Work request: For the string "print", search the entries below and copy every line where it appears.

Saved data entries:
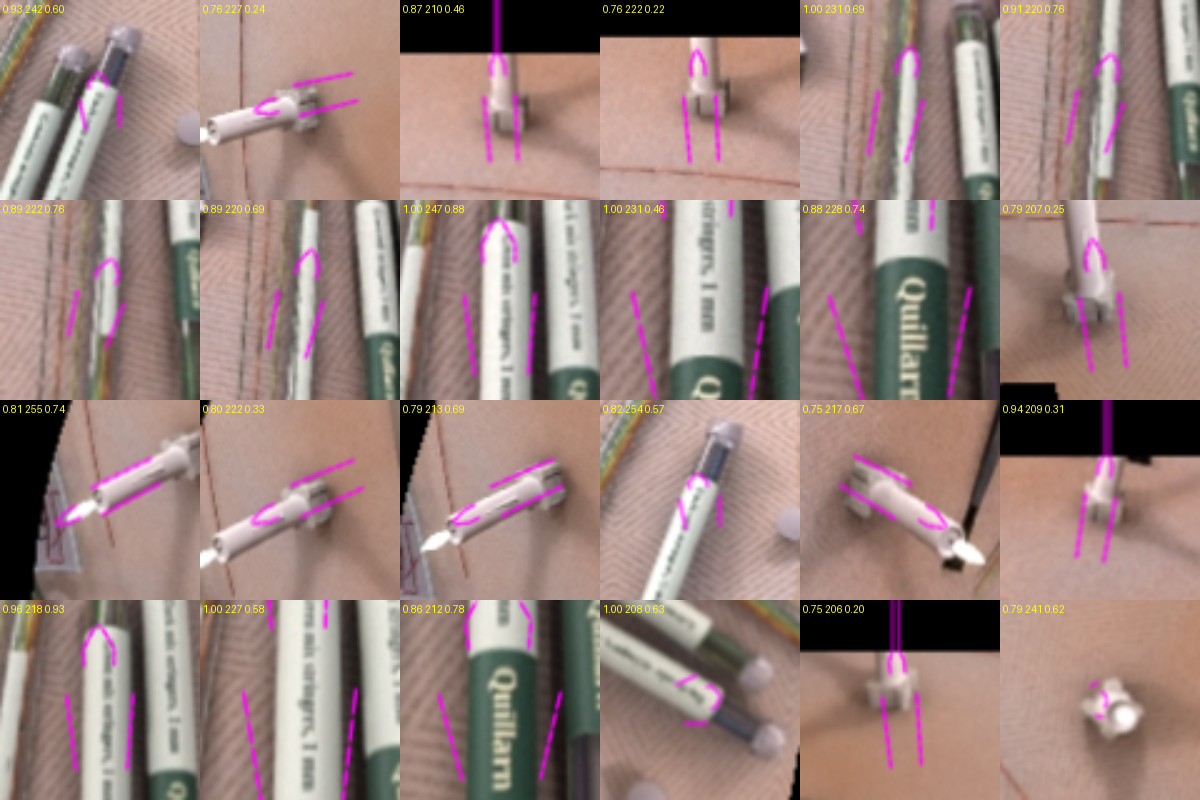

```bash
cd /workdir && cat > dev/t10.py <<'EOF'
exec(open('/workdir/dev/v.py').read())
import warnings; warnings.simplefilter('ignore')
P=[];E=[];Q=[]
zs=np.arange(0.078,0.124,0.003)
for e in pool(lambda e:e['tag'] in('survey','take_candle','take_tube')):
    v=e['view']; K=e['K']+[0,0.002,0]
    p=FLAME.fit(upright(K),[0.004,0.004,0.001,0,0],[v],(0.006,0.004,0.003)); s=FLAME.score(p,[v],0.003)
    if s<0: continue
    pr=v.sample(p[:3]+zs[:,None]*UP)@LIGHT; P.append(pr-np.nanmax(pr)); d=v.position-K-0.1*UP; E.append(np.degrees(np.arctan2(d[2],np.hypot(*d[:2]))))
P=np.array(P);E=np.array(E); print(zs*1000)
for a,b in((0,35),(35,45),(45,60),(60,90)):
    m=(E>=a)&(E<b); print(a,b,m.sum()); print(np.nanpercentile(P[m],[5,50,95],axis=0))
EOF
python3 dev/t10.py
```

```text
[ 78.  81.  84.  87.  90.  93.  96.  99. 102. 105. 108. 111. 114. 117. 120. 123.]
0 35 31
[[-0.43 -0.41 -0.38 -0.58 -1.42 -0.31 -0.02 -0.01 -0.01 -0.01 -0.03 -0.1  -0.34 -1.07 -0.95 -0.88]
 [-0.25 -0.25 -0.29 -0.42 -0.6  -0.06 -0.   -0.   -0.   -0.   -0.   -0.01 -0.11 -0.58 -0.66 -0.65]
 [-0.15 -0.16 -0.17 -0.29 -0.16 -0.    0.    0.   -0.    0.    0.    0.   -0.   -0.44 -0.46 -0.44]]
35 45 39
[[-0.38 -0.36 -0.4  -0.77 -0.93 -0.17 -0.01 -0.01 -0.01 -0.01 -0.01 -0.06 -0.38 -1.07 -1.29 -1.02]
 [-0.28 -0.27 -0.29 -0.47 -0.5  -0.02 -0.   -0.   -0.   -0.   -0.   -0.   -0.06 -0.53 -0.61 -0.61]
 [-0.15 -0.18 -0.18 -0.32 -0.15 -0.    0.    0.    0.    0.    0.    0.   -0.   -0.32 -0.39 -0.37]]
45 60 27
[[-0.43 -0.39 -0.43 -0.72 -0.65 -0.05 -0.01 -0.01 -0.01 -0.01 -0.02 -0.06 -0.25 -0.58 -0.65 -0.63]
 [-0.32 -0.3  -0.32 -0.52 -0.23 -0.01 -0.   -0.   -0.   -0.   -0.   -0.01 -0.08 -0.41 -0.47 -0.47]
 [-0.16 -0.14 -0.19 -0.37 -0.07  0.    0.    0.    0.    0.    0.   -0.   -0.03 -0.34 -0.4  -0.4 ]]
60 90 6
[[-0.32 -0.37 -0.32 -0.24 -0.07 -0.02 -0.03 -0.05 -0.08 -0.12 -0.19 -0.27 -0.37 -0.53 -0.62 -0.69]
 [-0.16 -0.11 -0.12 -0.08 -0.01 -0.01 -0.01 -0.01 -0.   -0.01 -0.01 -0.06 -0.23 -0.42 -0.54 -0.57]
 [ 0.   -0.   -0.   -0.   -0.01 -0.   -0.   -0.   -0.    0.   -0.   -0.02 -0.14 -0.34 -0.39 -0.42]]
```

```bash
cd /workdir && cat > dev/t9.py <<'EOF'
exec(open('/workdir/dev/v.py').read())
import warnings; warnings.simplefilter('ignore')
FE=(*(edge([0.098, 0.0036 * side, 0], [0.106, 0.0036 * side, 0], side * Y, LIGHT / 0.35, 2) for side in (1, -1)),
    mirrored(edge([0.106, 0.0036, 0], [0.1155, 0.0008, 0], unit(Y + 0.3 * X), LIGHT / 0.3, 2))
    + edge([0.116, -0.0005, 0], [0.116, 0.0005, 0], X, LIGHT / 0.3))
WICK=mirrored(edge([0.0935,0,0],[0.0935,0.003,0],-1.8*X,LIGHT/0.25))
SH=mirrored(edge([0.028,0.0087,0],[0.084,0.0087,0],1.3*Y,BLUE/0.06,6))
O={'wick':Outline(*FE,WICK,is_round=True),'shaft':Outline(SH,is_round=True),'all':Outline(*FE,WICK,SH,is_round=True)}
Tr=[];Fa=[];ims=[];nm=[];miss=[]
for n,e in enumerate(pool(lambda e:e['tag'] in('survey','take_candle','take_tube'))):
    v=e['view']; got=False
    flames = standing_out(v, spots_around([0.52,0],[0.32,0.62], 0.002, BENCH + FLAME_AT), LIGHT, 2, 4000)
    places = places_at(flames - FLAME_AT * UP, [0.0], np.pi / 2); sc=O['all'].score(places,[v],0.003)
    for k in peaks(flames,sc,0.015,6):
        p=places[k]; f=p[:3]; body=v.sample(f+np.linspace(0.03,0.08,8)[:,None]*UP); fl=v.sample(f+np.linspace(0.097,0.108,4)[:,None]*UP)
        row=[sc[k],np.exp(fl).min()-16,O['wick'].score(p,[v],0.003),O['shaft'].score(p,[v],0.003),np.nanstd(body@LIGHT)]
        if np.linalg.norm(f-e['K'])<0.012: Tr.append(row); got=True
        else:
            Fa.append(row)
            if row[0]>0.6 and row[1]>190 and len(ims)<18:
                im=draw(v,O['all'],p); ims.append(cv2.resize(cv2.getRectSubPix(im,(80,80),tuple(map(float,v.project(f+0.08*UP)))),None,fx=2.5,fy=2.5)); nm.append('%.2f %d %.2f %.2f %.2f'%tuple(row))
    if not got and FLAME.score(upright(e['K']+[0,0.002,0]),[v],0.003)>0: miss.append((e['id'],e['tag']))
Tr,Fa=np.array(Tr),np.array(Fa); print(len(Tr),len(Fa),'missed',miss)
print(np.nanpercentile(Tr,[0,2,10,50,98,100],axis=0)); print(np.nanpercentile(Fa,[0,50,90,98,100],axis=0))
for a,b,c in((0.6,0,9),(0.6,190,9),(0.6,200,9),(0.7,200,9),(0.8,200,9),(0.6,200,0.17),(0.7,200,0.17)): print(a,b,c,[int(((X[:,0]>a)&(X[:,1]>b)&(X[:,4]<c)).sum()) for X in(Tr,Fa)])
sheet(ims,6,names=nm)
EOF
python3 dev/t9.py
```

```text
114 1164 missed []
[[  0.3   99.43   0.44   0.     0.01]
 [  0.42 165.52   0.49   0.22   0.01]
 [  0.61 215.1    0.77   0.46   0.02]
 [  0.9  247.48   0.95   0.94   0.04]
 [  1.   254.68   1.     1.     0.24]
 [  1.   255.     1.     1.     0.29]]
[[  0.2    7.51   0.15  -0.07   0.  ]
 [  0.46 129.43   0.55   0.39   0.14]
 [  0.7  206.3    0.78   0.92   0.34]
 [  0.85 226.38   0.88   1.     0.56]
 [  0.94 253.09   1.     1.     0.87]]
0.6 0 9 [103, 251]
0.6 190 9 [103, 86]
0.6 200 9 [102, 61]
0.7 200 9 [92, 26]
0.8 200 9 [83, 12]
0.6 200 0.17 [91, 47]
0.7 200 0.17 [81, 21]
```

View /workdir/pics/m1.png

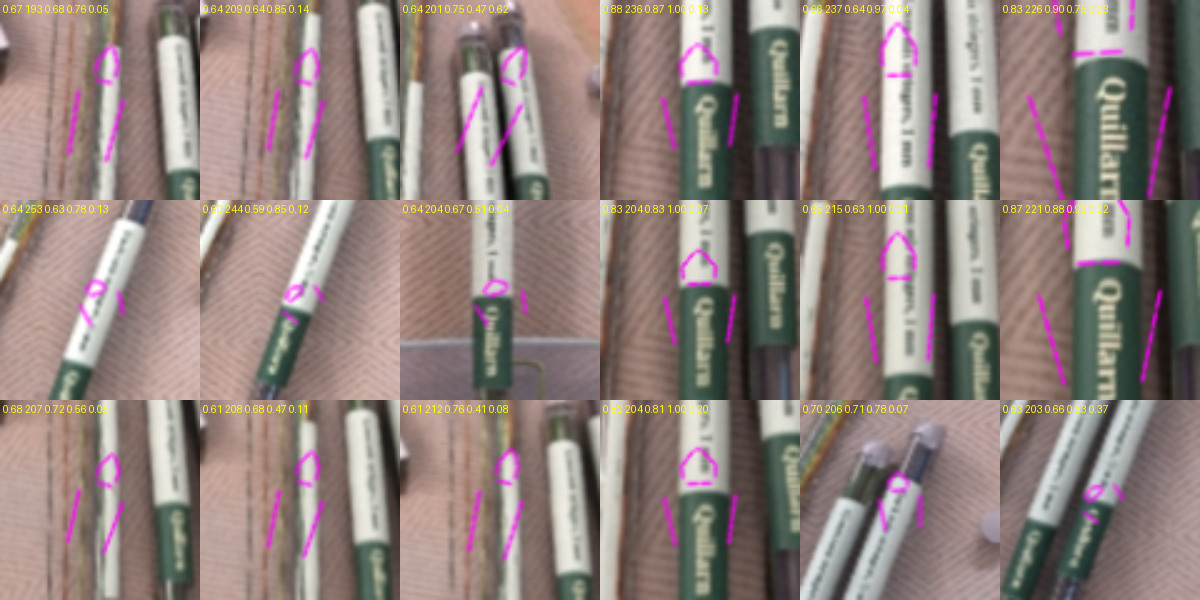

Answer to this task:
P=np.array(P);E=np.array(E); print(zs*1000)
    m=(E>=a)&(E<b); print(a,b,m.sum()); print(np.nanpercentile(P[m],[5,50,95],axis=0))
Tr,Fa=np.array(Tr),np.array(Fa); print(len(Tr),len(Fa),'missed',miss)
print(np.nanpercentile(Tr,[0,2,10,50,98,100],axis=0)); print(np.nanpercentile(Fa,[0,50,90,98,100],axis=0))
for a,b,c in((0.6,0,9),(0.6,190,9),(0.6,200,9),(0.7,200,9),(0.8,200,9),(0.6,200,0.17),(0.7,200,0.17)): print(a,b,c,[int(((X[:,0]>a)&(X[:,1]>b)&(X[:,4]<c)).sum()) for X in(Tr,Fa)])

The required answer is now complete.